In May 2011, the Australian Art Series Hotel Group announced a competition in which people who stay a night at one of its hotels can try to pick an original Warhol from a line up of fakes created by the “world’s greatest living art forger”, Tony Tetro. People who pick the original could win an original Warhol (claimed to be valued at $20,000). Those who choose incorrectly might nevertheless get a “Warhol by Tony Tetro”.

The publicity stunt caused controversy.
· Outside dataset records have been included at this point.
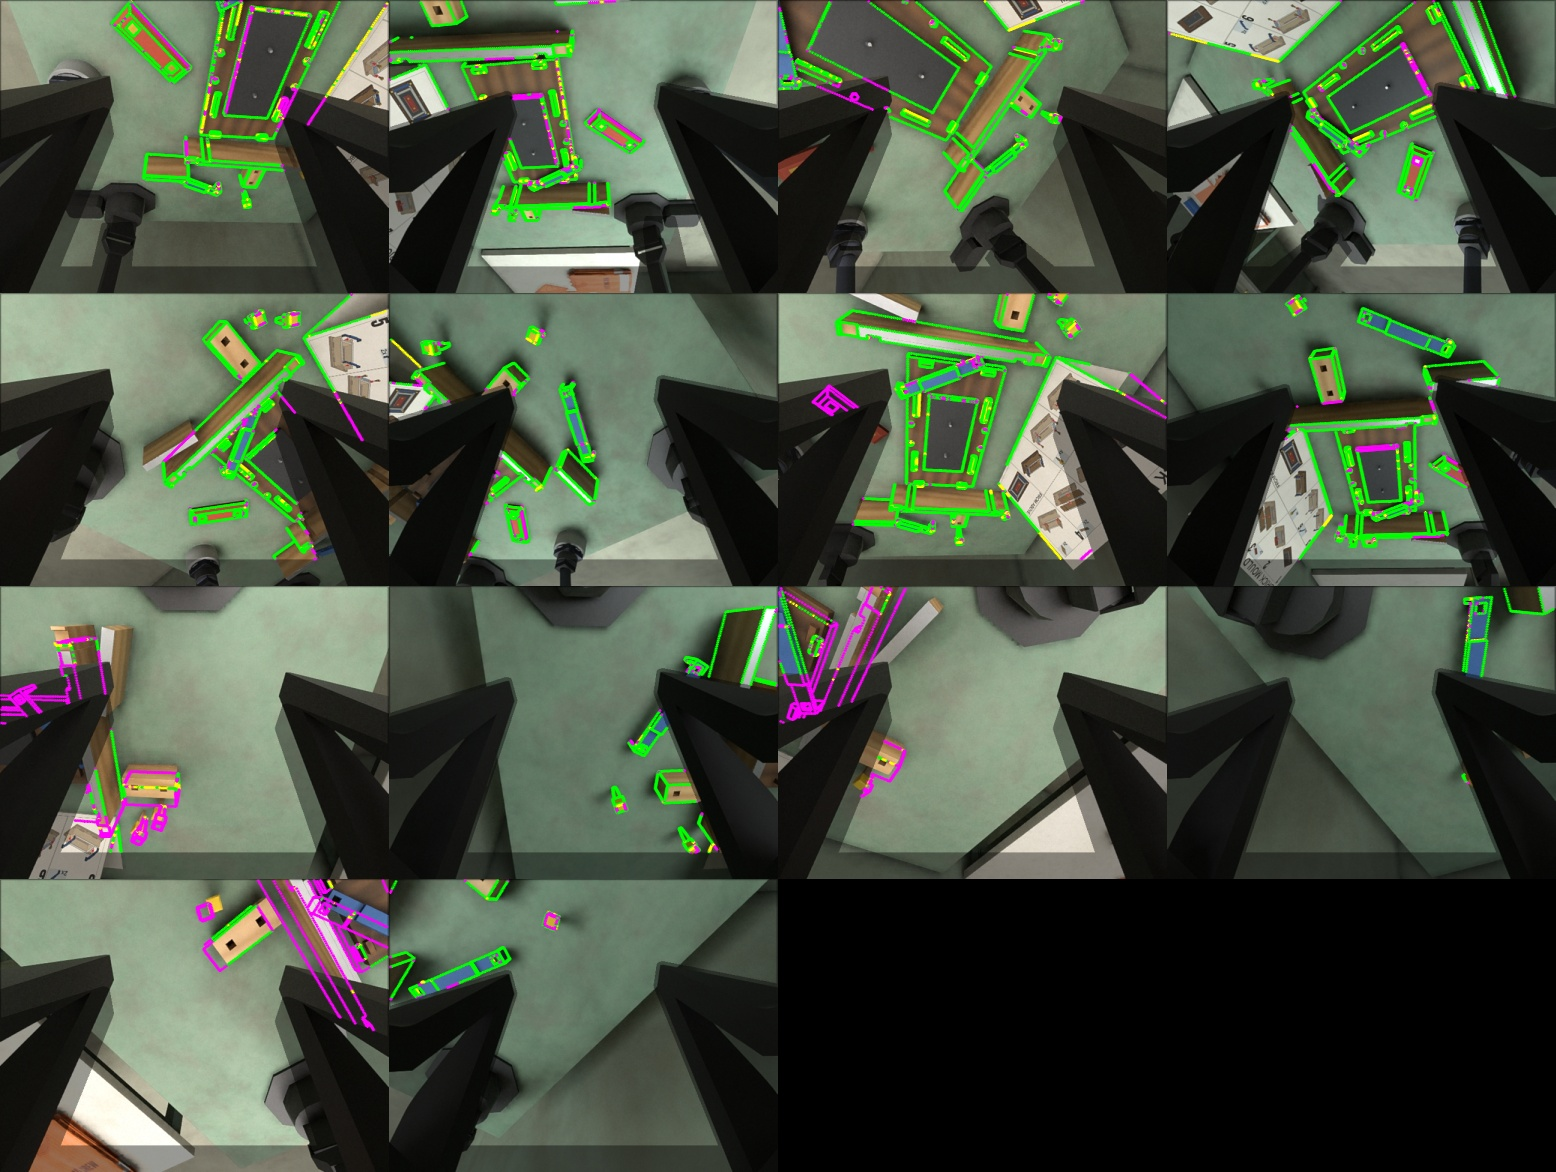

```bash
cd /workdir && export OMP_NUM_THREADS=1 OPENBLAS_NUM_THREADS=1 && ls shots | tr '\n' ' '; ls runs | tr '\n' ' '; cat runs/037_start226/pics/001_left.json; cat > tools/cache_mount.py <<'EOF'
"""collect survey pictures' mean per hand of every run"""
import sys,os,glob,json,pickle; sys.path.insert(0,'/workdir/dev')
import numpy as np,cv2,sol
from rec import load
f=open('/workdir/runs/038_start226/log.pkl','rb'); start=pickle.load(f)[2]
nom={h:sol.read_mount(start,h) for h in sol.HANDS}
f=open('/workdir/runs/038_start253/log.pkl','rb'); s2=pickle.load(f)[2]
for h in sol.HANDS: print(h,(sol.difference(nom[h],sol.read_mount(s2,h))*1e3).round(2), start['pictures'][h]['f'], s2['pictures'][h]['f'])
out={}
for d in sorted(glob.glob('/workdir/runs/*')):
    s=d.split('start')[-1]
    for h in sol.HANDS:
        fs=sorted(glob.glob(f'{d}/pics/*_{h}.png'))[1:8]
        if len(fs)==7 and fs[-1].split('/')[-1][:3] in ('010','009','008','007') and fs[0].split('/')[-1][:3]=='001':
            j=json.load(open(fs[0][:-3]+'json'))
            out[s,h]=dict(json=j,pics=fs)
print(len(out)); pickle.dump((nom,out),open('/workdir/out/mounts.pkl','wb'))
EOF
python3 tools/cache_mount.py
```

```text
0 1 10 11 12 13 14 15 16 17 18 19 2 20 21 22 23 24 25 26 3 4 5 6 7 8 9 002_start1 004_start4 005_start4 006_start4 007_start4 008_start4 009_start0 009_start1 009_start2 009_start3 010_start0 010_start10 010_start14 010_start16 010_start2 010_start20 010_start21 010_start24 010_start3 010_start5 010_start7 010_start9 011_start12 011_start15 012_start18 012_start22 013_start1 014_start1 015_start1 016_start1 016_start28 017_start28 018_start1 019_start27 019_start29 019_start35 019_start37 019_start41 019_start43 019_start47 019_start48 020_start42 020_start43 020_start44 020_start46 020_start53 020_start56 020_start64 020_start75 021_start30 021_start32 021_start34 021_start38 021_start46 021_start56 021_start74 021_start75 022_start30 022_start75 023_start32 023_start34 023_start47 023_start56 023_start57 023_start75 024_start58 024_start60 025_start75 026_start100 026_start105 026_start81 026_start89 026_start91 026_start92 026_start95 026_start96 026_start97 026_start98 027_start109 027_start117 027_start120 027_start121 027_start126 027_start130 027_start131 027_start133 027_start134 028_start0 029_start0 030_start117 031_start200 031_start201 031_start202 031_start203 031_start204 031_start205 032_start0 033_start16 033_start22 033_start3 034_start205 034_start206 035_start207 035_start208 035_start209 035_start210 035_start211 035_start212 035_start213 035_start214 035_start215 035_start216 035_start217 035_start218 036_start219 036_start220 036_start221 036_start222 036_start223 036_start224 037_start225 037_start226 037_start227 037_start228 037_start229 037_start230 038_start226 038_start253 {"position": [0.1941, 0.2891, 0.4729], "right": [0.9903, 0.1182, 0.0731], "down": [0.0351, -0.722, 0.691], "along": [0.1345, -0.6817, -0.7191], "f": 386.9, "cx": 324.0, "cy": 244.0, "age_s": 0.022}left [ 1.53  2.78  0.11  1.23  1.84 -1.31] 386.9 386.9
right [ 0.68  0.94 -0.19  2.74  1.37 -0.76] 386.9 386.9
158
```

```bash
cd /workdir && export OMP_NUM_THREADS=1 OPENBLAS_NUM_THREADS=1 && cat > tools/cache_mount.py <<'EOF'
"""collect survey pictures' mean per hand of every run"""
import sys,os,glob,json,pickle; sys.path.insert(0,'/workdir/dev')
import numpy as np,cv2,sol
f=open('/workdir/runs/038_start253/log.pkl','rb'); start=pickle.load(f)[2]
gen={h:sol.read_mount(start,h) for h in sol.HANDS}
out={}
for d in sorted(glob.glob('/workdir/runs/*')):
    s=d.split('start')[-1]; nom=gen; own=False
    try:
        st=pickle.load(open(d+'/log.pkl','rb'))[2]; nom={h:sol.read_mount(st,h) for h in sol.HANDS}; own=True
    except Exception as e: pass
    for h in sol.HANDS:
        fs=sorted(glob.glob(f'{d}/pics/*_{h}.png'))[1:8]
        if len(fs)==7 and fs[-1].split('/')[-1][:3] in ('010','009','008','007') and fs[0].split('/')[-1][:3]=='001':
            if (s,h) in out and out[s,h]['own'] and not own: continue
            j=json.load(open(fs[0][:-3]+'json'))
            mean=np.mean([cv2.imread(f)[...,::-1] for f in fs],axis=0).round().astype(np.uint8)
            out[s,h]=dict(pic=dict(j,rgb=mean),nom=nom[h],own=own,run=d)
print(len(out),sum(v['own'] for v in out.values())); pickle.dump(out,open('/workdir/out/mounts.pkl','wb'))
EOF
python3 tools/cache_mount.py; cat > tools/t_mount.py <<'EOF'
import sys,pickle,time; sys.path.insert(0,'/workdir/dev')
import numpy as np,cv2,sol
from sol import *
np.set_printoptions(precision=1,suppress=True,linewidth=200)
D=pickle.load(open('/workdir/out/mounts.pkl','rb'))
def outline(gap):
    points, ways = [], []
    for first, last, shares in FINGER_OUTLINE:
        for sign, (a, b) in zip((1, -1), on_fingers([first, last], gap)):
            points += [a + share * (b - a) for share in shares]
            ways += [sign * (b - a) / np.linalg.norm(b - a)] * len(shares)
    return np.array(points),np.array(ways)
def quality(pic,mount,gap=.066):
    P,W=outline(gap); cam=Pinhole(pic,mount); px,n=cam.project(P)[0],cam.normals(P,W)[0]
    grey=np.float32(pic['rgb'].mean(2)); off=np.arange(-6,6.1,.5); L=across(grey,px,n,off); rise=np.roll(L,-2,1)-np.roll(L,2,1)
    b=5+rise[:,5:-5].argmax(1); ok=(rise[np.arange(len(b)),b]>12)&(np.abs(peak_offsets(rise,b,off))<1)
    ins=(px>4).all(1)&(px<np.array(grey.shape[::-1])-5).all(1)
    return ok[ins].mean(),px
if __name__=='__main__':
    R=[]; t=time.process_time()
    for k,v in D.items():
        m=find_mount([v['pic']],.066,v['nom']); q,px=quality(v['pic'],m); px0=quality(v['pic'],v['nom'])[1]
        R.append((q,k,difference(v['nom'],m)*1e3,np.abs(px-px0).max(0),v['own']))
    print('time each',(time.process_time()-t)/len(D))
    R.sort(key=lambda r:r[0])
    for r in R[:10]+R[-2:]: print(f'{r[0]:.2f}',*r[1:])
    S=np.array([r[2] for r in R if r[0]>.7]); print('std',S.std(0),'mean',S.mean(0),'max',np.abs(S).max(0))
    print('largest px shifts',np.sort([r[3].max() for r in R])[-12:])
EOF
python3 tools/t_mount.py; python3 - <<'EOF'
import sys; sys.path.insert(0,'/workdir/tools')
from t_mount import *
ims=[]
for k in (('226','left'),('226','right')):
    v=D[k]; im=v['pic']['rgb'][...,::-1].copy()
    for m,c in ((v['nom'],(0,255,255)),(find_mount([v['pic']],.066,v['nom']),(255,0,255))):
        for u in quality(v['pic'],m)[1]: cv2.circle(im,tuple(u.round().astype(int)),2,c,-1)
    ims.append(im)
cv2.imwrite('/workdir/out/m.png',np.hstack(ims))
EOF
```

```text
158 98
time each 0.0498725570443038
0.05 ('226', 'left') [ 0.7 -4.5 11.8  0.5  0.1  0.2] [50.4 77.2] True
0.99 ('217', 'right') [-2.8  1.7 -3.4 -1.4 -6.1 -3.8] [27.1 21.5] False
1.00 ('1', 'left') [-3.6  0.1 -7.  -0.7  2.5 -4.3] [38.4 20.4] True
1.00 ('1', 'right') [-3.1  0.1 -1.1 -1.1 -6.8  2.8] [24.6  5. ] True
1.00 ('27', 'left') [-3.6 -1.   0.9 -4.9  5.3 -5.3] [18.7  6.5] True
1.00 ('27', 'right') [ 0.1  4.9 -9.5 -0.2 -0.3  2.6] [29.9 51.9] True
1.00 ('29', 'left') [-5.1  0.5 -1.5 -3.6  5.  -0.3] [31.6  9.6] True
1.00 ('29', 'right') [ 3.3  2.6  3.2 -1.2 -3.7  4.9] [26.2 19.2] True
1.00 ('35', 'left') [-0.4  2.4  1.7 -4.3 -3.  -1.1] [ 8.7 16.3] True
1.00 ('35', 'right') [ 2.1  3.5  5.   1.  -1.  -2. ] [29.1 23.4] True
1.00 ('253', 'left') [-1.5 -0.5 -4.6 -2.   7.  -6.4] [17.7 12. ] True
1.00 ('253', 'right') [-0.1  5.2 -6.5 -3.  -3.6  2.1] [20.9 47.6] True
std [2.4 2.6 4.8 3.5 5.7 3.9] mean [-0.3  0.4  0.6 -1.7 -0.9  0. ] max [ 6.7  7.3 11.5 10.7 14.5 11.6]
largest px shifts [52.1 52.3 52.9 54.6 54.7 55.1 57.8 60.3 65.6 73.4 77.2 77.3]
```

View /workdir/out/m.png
Although Art Series Hotel chief executive Will Deague claimed the Warhol Foundation had endorsed the competition as long as there was no use of any images on advertising material, the Foundation has been quoted as "being appalled to learn that a hotel would think it wise to commission forgeries in an attempt to market its services." Associate Professor Robyn Sloggett, director of the Centre for Cultural Materials Conservation at the University of Melbourne and an art authentication expert, withdrew from a panel to promote the competition, which included Tetro, art dealer John Buckley and writer Linda Jaivin, when she learnt about the commissioned fakes.

In November 2019, it was reported that four of the seventeen paintings that were loaned to Dumfries House by James Stunt were not works by Picasso, Dalí, Monet, and Chagall, but in fact were fakes that had been painted by Tetro. The paintings were later removed from display.